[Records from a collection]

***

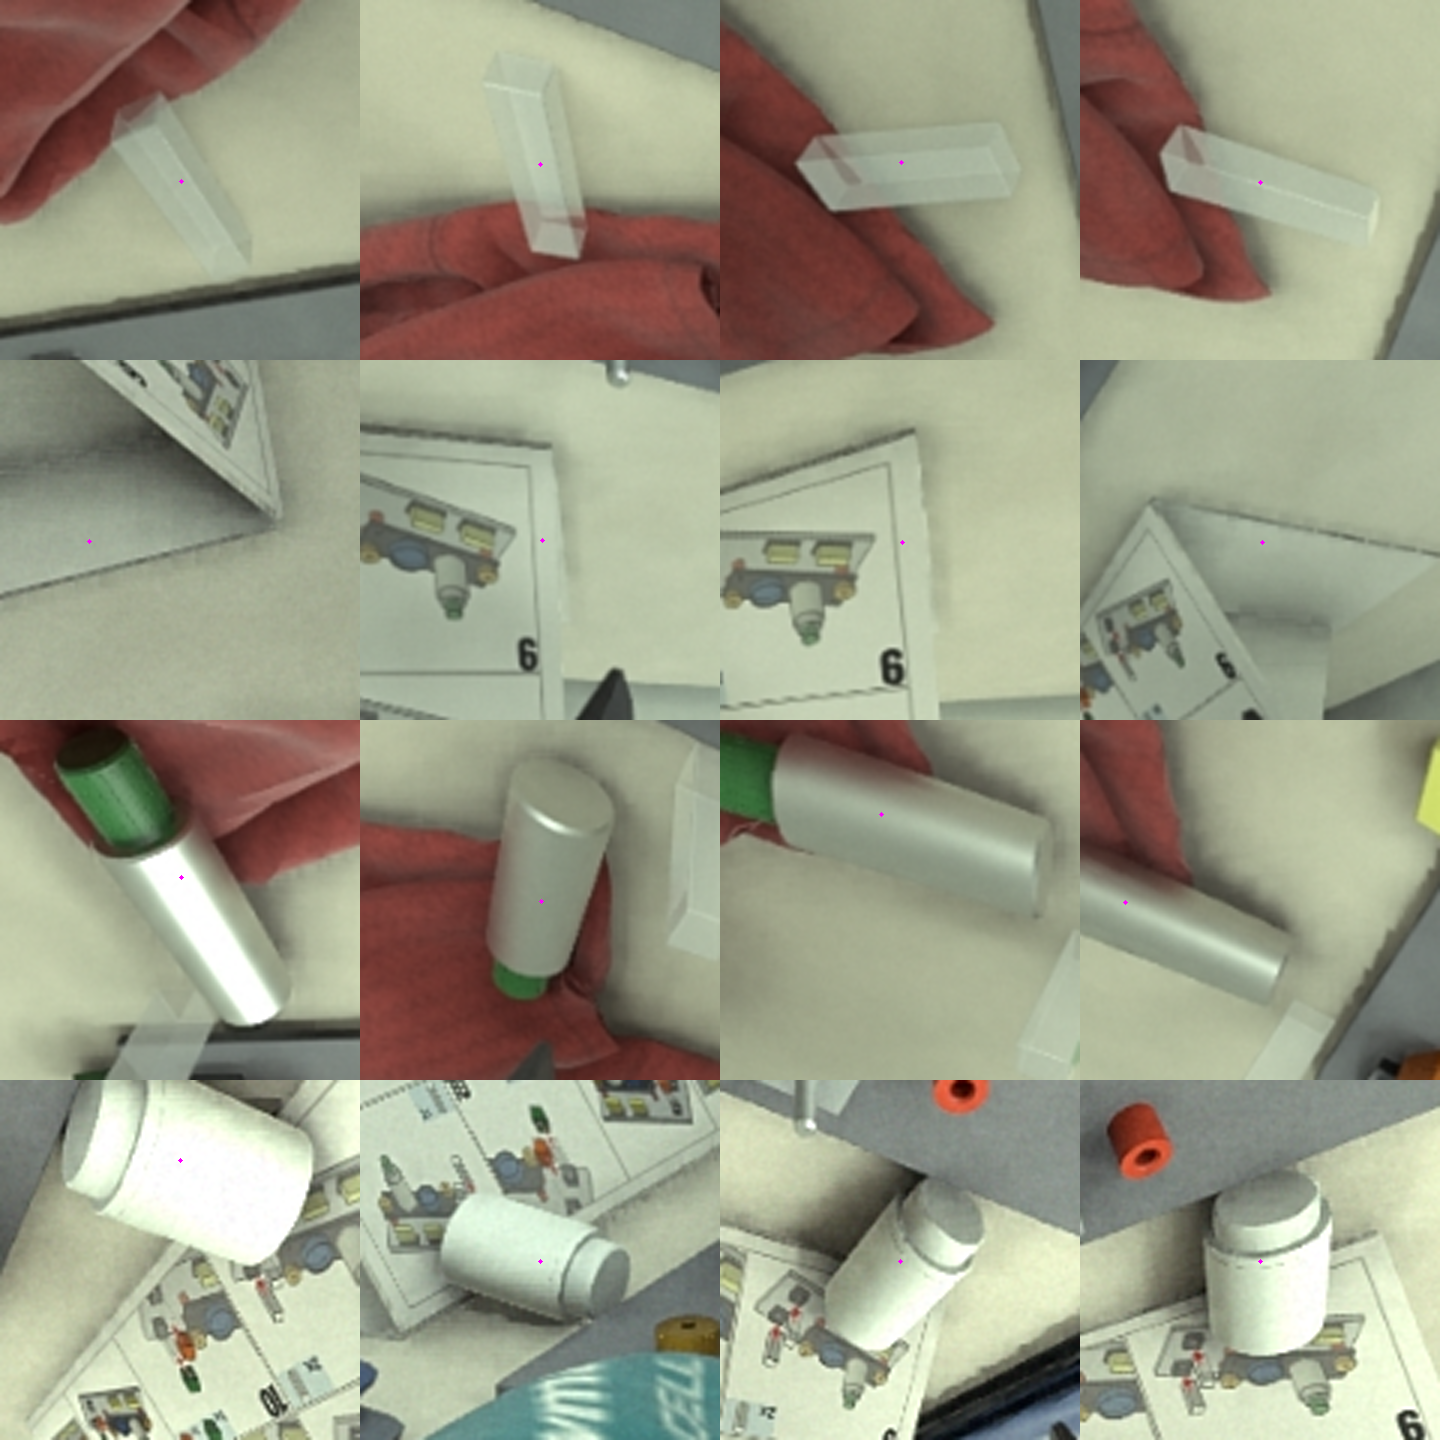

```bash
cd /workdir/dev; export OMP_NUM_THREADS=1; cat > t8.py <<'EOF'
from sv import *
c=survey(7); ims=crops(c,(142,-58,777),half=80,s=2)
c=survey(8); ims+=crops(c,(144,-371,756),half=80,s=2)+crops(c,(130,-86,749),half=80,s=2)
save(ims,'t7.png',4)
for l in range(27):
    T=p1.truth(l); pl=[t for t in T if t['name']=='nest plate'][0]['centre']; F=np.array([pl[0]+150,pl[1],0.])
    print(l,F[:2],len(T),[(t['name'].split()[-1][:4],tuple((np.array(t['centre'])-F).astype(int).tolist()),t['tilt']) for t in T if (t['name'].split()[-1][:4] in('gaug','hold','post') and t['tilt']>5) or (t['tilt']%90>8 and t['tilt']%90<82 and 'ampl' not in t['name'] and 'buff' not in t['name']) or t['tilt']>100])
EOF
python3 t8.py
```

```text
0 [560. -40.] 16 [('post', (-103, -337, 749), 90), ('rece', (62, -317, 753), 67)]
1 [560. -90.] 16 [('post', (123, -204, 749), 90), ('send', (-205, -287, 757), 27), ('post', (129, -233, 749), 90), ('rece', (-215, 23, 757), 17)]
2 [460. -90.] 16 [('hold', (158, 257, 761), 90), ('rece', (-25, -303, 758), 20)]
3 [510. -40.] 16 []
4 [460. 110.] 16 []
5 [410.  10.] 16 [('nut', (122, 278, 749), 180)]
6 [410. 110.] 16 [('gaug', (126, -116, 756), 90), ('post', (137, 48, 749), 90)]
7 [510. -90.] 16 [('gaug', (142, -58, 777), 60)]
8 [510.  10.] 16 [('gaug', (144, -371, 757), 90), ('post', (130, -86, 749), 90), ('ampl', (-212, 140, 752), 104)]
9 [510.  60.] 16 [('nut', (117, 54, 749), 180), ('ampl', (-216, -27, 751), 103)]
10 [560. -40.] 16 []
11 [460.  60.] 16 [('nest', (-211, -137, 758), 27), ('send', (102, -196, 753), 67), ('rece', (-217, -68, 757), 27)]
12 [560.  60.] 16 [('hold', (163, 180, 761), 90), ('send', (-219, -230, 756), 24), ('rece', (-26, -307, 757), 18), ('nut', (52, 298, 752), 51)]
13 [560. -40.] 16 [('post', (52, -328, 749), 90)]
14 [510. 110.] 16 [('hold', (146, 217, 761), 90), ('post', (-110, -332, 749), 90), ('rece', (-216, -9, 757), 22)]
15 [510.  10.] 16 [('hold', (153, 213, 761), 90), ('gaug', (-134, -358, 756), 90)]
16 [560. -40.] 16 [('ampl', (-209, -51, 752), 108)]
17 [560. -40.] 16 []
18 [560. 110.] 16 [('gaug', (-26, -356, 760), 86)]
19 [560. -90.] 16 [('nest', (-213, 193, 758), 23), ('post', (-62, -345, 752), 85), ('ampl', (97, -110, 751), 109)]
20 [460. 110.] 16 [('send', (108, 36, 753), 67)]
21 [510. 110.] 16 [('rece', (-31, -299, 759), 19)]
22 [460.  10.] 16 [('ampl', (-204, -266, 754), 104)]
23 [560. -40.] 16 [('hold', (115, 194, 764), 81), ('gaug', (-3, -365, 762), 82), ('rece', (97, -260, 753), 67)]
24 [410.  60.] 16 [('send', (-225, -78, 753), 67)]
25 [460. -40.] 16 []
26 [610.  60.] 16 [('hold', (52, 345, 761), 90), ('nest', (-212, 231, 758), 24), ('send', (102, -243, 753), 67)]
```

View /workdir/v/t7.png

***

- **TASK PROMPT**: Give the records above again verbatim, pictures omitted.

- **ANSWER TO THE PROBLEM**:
```bash
cd /workdir/dev; export OMP_NUM_THREADS=1; cat > t8.py <<'EOF'
from sv import *
c=survey(7); ims=crops(c,(142,-58,777),half=80,s=2)
c=survey(8); ims+=crops(c,(144,-371,756),half=80,s=2)+crops(c,(130,-86,749),half=80,s=2)
save(ims,'t7.png',4)
for l in range(27):
    T=p1.truth(l); pl=[t for t in T if t['name']=='nest plate'][0]['centre']; F=np.array([pl[0]+150,pl[1],0.])
    print(l,F[:2],len(T),[(t['name'].split()[-1][:4],tuple((np.array(t['centre'])-F).astype(int).tolist()),t['tilt']) for t in T if (t['name'].split()[-1][:4] in('gaug','hold','post') and t['tilt']>5) or (t['tilt']%90>8 and t['tilt']%90<82 and 'ampl' not in t['name'] and 'buff' not in t['name']) or t['tilt']>100])
EOF
python3 t8.py
```

```text
0 [560. -40.] 16 [('post', (-103, -337, 749), 90), ('rece', (62, -317, 753), 67)]
1 [560. -90.] 16 [('post', (123, -204, 749), 90), ('send', (-205, -287, 757), 27), ('post', (129, -233, 749), 90), ('rece', (-215, 23, 757), 17)]
2 [460. -90.] 16 [('hold', (158, 257, 761), 90), ('rece', (-25, -303, 758), 20)]
3 [510. -40.] 16 []
4 [460. 110.] 16 []
5 [410.  10.] 16 [('nut', (122, 278, 749), 180)]
6 [410. 110.] 16 [('gaug', (126, -116, 756), 90), ('post', (137, 48, 749), 90)]
7 [510. -90.] 16 [('gaug', (142, -58, 777), 60)]
8 [510.  10.] 16 [('gaug', (144, -371, 757), 90), ('post', (130, -86, 749), 90), ('ampl', (-212, 140, 752), 104)]
9 [510.  60.] 16 [('nut', (117, 54, 749), 180), ('ampl', (-216, -27, 751), 103)]
10 [560. -40.] 16 []
11 [460.  60.] 16 [('nest', (-211, -137, 758), 27), ('send', (102, -196, 753), 67), ('rece', (-217, -68, 757), 27)]
12 [560.  60.] 16 [('hold', (163, 180, 761), 90), ('send', (-219, -230, 756), 24), ('rece', (-26, -307, 757), 18), ('nut', (52, 298, 752), 51)]
13 [560. -40.] 16 [('post', (52, -328, 749), 90)]
14 [510. 110.] 16 [('hold', (146, 217, 761), 90), ('post', (-110, -332, 749), 90), ('rece', (-216, -9, 757), 22)]
15 [510.  10.] 16 [('hold', (153, 213, 761), 90), ('gaug', (-134, -358, 756), 90)]
16 [560. -40.] 16 [('ampl', (-209, -51, 752), 108)]
17 [560. -40.] 16 []
18 [560. 110.] 16 [('gaug', (-26, -356, 760), 86)]
19 [560. -90.] 16 [('nest', (-213, 193, 758), 23), ('post', (-62, -345, 752), 85), ('ampl', (97, -110, 751), 109)]
20 [460. 110.] 16 [('send', (108, 36, 753), 67)]
21 [510. 110.] 16 [('rece', (-31, -299, 759), 19)]
22 [460.  10.] 16 [('ampl', (-204, -266, 754), 104)]
23 [560. -40.] 16 [('hold', (115, 194, 764), 81), ('gaug', (-3, -365, 762), 82), ('rece', (97, -260, 753), 67)]
24 [410.  60.] 16 [('send', (-225, -78, 753), 67)]
25 [460. -40.] 16 []
26 [610.  60.] 16 [('hold', (52, 345, 761), 90), ('nest', (-212, 231, 758), 24), ('send', (102, -243, 753), 67)]
```

View /workdir/v/t7.png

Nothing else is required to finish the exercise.